Title: Distensible elastomeric molds

Description:
REFERENCE TO A CO-PENDING RELATED APPLICATION 
     This application is a continuation of U.S. Application Ser. No. 403,197, filed Oct. 3, 1973, now abandoned, which was a division of U.S. Application Ser. No. 222,141, filed Jan. 31, 1972, entitled &#34;Apparatus For Molding Articles&#34;, which issued as U.S. Pat. No. 3,776,683 on Dec. 4, 1973. 
     BACKGROUND OF THE INVENTION 
     The invention pertains to molding devices of the type utilizing a one-piece and generally hollow, distensible and flexible mold which has an interior configuration corresponding to that of the finished product.
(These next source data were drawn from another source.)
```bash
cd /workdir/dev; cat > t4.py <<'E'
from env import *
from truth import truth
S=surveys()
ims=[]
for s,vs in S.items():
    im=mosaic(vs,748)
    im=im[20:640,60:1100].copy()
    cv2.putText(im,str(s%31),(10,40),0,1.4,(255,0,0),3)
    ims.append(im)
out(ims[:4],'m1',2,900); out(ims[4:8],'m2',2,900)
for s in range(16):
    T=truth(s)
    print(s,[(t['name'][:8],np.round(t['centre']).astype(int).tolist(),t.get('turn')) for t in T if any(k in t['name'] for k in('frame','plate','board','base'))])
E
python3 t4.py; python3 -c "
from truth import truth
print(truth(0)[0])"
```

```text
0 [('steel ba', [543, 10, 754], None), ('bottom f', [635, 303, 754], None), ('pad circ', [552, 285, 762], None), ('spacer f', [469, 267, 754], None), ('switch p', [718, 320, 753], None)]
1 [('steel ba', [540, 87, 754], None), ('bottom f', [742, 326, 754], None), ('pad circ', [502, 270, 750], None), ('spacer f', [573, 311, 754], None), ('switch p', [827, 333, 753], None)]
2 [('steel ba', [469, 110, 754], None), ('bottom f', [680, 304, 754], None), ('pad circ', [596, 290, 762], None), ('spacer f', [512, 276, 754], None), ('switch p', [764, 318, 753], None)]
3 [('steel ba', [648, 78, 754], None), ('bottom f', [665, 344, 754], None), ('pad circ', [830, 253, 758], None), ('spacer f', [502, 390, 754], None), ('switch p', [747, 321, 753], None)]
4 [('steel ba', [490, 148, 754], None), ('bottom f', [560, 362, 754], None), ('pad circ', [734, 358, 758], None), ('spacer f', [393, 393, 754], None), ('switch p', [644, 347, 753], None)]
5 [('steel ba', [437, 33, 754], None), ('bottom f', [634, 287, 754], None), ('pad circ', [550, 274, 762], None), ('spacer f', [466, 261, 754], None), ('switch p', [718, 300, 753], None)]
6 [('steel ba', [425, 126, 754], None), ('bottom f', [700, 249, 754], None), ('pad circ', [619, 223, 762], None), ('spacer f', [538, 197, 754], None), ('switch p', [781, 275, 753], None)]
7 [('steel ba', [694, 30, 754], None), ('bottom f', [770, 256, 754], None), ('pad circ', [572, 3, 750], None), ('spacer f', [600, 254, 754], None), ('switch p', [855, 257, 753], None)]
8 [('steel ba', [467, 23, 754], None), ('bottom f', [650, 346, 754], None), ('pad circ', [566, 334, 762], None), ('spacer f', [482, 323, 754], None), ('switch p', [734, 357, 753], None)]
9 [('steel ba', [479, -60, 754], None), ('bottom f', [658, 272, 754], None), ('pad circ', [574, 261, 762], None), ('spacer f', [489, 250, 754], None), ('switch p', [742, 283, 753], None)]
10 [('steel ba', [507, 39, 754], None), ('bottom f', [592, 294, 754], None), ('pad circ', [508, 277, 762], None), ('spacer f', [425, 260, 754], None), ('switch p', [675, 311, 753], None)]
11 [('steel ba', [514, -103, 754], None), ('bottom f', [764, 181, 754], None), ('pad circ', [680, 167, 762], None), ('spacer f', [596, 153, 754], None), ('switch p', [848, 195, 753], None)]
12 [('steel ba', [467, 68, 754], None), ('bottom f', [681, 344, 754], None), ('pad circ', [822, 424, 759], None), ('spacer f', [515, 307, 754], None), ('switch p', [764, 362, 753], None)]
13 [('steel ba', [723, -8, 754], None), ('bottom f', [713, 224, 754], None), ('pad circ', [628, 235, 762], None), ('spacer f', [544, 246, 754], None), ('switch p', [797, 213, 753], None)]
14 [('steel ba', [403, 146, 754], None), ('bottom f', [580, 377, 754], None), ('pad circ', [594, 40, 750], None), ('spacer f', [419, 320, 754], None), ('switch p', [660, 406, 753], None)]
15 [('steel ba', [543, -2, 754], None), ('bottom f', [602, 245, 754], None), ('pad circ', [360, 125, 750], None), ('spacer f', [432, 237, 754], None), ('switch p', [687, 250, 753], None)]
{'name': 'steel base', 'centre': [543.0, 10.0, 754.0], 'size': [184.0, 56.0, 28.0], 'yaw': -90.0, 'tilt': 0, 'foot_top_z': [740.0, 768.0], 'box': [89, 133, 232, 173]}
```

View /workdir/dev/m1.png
Fluid pressure differential is caused to act on the flexible mold to expand it, consequently causing its separation from the finished article, and thereby permit the article to be removed from the mold, notwithstanding the backdraft portions. 
     An example of a prior art device of this general character is shown in the U.S. Pat. No. 2,124,871, issued July 26, 1938 to Beal and entitled &#34;Method and Apparatus for Molding Articles&#34;. The Beal apparatus was severely limited as to the articles which could be made with it. More specifically, the said Beal patent advocated the use of a very thin flexible matrix which distorts when filled with fluid material, thereby resulting in distortion and unfaithful reproduction of the pattern. Furthermore, the said patent utilized a matrix in which it was necessary to clamp the flange to the vacuum pot to effect the necessary seal and this shortcoming severely limited the production. Other prior devices required laborious and time consuming set-up and disassemble operations. Furthermore the filling of the mold with fluid material was awkward and difficult. 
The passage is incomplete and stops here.